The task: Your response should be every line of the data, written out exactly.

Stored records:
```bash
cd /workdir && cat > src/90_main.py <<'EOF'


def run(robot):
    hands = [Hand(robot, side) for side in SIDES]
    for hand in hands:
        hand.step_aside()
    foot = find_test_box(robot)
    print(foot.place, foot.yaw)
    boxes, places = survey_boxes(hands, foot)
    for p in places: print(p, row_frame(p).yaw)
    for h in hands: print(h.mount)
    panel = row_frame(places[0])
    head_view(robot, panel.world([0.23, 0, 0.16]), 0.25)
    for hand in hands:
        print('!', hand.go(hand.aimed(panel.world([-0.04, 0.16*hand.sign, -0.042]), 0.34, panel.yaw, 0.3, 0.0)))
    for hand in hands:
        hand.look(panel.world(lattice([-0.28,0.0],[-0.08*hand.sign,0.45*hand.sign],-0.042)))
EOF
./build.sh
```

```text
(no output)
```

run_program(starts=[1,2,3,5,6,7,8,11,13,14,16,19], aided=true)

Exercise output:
```bash
cd /workdir && cat > src/90_main.py <<'EOF'


def run(robot):
    hands = [Hand(robot, side) for side in SIDES]
    for hand in hands:
        hand.step_aside()
    foot = find_test_box(robot)
    print(foot.place, foot.yaw)
    boxes, places = survey_boxes(hands, foot)
    for p in places: print(p, row_frame(p).yaw)
    for h in hands: print(h.mount)
    panel = row_frame(places[0])
    head_view(robot, panel.world([0.23, 0, 0.16]), 0.25)
    for hand in hands:
        print('!', hand.go(hand.aimed(panel.world([-0.04, 0.16*hand.sign, -0.042]), 0.34, panel.yaw, 0.3, 0.0)))
    for hand in hands:
        hand.look(panel.world(lattice([-0.28,0.0],[-0.08*hand.sign,0.45*hand.sign],-0.042)))
EOF
./build.sh
```

```text
(no output)
```

run_program(starts=[1,2,3,5,6,7,8,11,13,14,16,19], aided=true)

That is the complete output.